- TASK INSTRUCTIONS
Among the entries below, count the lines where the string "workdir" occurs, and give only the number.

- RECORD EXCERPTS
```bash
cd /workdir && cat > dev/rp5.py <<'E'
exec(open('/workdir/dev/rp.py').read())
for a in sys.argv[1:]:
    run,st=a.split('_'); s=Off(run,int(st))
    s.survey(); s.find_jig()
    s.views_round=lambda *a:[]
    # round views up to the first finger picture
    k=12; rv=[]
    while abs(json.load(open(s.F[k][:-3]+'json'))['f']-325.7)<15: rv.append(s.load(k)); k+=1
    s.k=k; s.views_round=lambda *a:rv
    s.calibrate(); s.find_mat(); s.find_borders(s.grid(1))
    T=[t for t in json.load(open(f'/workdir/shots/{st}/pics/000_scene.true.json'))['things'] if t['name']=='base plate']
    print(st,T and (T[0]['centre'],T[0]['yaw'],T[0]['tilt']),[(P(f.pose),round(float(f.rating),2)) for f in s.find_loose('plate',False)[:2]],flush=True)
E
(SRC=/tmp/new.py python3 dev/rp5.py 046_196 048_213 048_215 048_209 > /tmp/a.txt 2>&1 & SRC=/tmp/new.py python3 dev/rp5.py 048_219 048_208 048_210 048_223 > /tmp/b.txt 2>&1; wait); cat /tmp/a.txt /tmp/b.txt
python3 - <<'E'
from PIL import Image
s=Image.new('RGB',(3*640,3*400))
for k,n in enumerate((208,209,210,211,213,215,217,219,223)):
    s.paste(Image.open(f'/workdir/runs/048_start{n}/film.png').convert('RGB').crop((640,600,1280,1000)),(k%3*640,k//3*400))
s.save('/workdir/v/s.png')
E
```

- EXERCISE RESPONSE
5